Eve scowled. It wasn’t worth the effort to type a response. He knew she only spoke so bluntly when it was the two of them.
“Did you get to the root of the problem?”
“Of course not,” Charlie7 replied indignantly. “If you want to know who assaulted Brent104, it’s on hundreds of vid feeds. Clear-cut case if you want to dredge up Human Era legal codes to figure out a way to punish them. If you want a simple answer as to why, blame Brent104 for over-officiating that soccer match. If you want the real, deep-down truth from the Oracle at Delphi…”
“Yes. The last one.”
Charlie7 smirked. It looked strange on a Version 70.2 chassis, one of the few that made little pretense of humanity. Most of the old chassis tried to look civilized, and the new ones were almost too human. But on that military-grade visage, his facial expressions always amused her.

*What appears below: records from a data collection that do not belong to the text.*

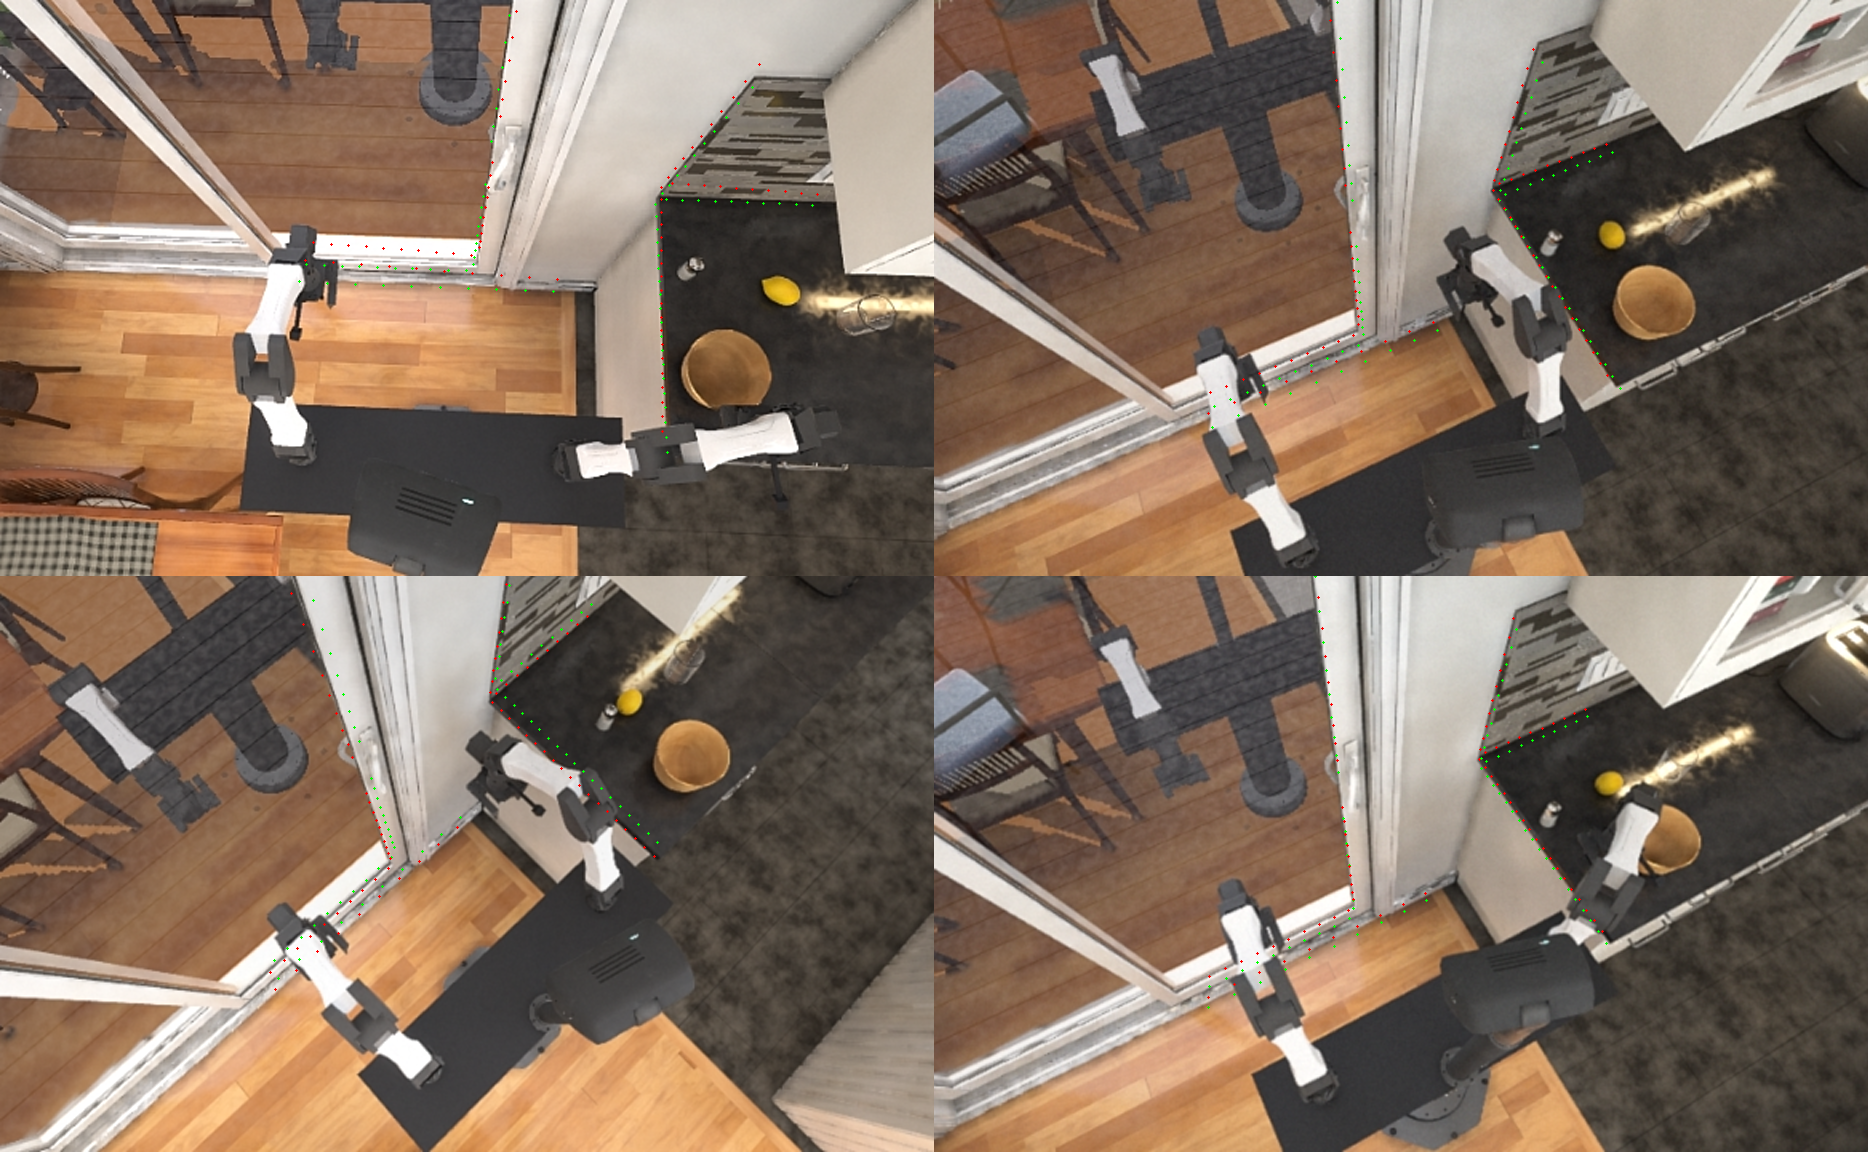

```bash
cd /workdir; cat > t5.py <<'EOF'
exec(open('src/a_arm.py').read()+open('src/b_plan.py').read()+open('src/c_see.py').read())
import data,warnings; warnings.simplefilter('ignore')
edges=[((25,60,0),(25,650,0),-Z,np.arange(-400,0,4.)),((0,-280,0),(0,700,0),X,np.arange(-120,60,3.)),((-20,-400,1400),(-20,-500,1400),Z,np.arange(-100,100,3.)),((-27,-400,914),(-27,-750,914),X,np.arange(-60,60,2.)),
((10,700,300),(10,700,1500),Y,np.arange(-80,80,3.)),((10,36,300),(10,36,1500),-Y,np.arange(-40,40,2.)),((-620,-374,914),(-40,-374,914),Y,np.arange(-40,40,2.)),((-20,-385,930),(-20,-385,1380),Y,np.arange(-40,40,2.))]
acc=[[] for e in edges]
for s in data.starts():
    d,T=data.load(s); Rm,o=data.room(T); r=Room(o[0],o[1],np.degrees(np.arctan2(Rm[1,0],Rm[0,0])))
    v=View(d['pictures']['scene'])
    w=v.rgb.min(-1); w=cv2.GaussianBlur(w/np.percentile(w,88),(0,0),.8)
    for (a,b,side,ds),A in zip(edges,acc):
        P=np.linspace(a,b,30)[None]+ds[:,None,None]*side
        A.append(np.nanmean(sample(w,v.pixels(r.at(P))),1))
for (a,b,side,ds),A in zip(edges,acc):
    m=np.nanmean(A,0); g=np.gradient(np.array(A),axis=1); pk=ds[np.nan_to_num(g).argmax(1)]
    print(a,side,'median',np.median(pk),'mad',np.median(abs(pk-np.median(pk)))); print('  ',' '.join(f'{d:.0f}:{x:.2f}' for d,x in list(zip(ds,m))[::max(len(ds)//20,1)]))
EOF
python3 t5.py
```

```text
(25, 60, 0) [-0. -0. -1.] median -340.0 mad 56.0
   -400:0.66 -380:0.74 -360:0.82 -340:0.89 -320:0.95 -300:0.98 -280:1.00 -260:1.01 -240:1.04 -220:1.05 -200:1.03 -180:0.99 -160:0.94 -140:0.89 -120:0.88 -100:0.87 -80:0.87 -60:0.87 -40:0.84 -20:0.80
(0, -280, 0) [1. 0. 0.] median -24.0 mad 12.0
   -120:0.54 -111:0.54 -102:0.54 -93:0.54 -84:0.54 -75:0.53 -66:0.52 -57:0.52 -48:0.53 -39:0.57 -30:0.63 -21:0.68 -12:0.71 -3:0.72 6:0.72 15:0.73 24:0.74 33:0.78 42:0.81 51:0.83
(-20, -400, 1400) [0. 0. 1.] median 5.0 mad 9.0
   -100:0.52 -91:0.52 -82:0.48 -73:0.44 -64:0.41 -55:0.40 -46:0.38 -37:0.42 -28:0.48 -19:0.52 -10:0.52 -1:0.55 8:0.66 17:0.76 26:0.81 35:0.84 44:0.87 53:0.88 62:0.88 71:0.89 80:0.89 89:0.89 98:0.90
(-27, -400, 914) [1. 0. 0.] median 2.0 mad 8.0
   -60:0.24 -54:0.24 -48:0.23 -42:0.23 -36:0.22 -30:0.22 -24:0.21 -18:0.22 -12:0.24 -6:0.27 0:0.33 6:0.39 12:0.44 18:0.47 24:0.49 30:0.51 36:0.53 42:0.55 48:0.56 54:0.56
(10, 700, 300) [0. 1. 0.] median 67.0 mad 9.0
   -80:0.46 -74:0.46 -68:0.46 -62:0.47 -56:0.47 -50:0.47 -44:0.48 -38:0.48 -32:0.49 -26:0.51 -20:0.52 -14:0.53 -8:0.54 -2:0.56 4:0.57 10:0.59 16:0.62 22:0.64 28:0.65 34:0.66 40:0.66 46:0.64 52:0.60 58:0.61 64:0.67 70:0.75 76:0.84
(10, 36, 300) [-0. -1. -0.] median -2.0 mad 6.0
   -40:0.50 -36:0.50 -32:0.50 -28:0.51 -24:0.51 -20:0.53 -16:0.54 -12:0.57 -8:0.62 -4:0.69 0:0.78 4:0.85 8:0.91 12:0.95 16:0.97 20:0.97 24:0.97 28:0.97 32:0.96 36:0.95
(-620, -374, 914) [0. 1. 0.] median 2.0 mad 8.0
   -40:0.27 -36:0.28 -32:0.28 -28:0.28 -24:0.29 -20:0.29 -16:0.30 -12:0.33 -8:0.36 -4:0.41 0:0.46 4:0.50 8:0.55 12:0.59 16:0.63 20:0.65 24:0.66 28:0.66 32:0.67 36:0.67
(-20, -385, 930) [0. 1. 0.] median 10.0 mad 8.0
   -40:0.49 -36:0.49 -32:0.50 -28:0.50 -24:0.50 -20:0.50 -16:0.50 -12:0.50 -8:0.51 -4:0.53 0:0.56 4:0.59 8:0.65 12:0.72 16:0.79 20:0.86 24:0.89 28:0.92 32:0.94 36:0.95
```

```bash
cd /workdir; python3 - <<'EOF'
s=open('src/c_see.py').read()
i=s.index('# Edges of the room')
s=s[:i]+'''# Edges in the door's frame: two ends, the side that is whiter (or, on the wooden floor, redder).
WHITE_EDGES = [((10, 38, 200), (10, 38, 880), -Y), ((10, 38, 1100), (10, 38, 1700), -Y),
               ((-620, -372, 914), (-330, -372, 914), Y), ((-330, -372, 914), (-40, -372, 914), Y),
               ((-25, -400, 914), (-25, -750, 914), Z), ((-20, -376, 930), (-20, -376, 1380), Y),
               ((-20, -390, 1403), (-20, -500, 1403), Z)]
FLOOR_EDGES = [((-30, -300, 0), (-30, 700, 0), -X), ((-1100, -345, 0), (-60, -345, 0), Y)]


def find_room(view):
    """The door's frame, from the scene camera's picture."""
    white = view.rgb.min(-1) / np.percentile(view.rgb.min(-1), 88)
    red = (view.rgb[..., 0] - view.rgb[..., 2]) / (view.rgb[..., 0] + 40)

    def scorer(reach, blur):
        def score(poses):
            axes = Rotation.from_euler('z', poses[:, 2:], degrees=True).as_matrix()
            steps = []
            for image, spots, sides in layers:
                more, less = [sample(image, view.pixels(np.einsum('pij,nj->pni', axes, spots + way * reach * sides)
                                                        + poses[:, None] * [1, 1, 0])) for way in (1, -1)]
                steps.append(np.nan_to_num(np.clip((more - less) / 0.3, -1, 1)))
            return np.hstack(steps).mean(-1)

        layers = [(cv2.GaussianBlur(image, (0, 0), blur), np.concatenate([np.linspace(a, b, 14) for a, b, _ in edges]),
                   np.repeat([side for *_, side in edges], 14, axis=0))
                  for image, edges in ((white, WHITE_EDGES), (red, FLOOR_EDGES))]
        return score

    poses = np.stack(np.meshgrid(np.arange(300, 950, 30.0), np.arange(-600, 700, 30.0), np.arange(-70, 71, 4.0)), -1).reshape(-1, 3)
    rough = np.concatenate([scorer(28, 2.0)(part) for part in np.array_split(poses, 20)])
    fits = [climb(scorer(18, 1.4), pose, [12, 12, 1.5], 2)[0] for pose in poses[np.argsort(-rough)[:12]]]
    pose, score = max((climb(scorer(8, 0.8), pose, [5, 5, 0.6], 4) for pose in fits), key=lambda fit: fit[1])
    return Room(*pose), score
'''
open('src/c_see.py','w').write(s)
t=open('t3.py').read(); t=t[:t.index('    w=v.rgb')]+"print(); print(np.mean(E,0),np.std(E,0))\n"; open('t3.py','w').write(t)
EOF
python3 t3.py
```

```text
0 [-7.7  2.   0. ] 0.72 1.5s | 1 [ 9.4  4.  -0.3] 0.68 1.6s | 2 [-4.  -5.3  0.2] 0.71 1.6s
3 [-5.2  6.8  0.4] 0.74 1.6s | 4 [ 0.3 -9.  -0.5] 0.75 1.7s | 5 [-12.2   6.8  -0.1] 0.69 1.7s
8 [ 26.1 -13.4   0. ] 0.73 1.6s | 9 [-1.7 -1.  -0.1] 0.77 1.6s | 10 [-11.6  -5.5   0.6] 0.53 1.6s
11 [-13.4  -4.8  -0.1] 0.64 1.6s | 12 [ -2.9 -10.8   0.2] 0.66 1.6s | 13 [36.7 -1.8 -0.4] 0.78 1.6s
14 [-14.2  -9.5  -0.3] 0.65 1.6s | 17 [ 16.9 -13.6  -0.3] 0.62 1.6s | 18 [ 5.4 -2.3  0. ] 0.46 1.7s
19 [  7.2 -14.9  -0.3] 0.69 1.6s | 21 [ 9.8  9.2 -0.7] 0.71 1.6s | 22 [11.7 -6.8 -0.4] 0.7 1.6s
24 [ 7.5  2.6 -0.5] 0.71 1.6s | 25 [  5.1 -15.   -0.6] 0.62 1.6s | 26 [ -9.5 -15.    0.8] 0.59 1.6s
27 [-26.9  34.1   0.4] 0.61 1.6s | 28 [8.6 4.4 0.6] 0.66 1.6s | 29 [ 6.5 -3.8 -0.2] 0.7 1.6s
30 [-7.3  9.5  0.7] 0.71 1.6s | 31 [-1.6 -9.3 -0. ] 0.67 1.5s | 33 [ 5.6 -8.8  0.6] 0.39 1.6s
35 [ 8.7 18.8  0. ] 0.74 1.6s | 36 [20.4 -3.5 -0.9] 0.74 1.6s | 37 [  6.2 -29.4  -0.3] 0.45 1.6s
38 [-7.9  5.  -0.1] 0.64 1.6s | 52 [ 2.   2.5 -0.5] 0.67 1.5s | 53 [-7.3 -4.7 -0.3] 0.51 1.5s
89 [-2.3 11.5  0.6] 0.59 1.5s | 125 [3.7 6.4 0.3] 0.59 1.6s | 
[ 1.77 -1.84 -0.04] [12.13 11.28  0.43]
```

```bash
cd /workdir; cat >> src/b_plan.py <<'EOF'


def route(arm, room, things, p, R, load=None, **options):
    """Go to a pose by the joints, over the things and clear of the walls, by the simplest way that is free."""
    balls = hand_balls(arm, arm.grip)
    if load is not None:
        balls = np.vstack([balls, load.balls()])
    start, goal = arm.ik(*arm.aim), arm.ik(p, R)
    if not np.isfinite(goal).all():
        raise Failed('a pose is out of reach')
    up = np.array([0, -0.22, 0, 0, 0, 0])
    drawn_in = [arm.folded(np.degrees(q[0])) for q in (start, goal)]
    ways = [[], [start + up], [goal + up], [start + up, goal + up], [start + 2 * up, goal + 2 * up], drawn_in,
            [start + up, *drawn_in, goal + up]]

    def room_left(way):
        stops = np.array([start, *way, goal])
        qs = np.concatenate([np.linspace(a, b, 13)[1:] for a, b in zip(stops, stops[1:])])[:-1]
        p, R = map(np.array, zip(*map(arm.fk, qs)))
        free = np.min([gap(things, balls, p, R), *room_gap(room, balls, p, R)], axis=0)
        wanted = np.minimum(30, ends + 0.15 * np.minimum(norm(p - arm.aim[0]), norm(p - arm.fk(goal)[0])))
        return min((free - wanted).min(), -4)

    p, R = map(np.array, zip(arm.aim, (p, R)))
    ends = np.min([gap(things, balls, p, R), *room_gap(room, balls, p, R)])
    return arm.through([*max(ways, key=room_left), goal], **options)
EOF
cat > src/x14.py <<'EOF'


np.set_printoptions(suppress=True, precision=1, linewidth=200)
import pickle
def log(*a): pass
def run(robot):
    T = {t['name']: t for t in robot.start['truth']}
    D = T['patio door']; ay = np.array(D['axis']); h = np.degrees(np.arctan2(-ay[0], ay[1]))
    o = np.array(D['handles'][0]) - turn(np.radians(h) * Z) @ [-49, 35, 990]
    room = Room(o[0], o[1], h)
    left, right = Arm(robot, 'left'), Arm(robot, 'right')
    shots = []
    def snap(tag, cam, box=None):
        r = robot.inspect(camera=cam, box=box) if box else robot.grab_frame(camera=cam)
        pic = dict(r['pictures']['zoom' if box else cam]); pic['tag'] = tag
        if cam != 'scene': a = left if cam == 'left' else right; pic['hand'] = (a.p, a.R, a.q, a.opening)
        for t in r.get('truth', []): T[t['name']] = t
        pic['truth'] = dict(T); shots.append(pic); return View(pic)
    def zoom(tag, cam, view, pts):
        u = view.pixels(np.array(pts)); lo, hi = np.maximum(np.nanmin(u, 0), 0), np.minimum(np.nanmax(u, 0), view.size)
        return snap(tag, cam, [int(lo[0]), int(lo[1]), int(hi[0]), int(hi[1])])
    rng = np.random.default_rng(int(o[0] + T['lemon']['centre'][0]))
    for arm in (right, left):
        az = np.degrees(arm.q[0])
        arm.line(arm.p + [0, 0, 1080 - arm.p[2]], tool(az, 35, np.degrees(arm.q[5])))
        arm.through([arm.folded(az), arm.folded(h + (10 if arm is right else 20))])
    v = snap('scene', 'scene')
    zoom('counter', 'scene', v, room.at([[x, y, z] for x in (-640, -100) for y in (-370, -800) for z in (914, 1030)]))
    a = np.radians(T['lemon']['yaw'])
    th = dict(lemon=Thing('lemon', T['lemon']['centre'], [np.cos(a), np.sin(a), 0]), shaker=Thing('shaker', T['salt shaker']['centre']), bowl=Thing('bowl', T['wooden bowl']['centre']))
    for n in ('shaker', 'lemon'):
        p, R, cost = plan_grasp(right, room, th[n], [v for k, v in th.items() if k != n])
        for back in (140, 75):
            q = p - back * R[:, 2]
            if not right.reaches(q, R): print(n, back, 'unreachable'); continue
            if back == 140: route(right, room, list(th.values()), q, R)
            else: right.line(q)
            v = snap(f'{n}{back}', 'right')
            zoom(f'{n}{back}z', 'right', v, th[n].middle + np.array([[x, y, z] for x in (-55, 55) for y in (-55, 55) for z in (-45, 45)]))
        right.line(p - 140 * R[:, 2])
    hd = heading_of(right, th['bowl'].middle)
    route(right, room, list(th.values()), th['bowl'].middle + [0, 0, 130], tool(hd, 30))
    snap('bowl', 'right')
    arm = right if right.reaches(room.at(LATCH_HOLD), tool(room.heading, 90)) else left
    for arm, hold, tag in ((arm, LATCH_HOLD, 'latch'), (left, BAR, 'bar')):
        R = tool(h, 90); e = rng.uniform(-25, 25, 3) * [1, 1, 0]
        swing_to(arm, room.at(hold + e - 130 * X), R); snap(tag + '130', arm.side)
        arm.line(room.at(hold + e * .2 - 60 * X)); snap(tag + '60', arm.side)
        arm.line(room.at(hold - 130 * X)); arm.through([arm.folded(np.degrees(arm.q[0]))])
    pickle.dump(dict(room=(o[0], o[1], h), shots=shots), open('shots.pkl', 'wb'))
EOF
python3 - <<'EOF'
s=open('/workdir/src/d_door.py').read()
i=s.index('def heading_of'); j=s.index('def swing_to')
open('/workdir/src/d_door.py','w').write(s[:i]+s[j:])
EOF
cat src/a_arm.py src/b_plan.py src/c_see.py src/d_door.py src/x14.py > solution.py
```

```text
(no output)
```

“Well,” he replied. “It’s because Mars is having some growing pains. They have nearly a tenth of Earth’s human population now, and they’re starting to learn that majority vote means they’ve got no say in anything. They’ve transitioned from a bright new endeavor to a limping, needy step-brother no longer content with hand-me-downs. Some of them are definitely agitating behind the scenes, but none of them admit to anything. If you want me to get to that deepest of truths, I can forward you a list of Human Welfare Committee regulations that I’ll need exemptions from. Also, I guarantee you don’t want those answers badly enough to sign off on what I’d have to do to get them.”
“No. I don’t. What’s your prognosis?”
“Perfectly healthy,” Charlie7 replied cheerily. “Humans being human. It takes getting used to, but once you get a critical mass, unrest was bound to happen. The schools teach them to think for themselves, and that’s what they’re doing. The fact they aren’t doing what you’d like isn’t a bug, it’s a feature.”
“Advice?”
Charlie7 blinked, shutting off his optic glow for a measured four hundred milliseconds. He might fool human eyes into thinking it wasn’t a deliberate reaction but not Eve’s implants. “Advice? From me? They must have you on psychoactive medications. I’m the brawn. You’re the brains of this outfit.”
Eve cast him a withering glare.
“Fine,” Charlie7 said. “I’m the brains. You’re the conscience. If you want a peaceful, compliant Mars, ship the troublemakers off on a mining mission. We can hold them on Earth until the necessary modifications can be made for one to support human habitation. A decade on the edge of the solar system will give them time to cool their thrusters.
“Of course,” the robot continued, shifting tone from grim to pedantic. “That would dredge up a lot of unflattering historical parallels. I’ve long called the Kuiper Belt the Robot Age’s Siberian gulag. It wouldn’t take the Martian dissidents long to latch onto that as propaganda.”
“Dissidents? Propaganda?” Eve echoed, picking the wheat from Charlie7’s ever-loquacious chaff. “Has it gotten that bad without anyone noticing until now?”
“People can say anything they like on the Social. Easy anonymity makes humans and robots alike bold, indiscreet, and inflammatory. That much was true even in the First Human Age. But if you want evidence of a revolution, watch for smoke on the horizon.”
Eve shut her eyes.
Somehow, she hadn’t expected to live to see the day that humanity fractured. She’d been born a curiosity, fostered in a tiny community, appointed head of the governing body that protected a vulnerable but growing minority population. Scattered settlements pockmarked the Earth, with stray, anti-social individualists sprinkled alone in the spaces between. Mars had five colonies ready to burst free across the surface the instant the terraformers gave the all clear. Until now, the disparate communities had all worked together under a common purpose.
Eve wouldn’t hasten its demise.
“Do nothing,” she displayed, opening her eyes to deliver the message to Charlie7. “Tell no one. Assign no blame beyond the obvious perpetrators. We will provide no fuel for this fire. If the complaints are ill treatment by Earth, let us Earthlings stay out of it. Unless Mars asks for our help, we’ll let them handle this themselves.”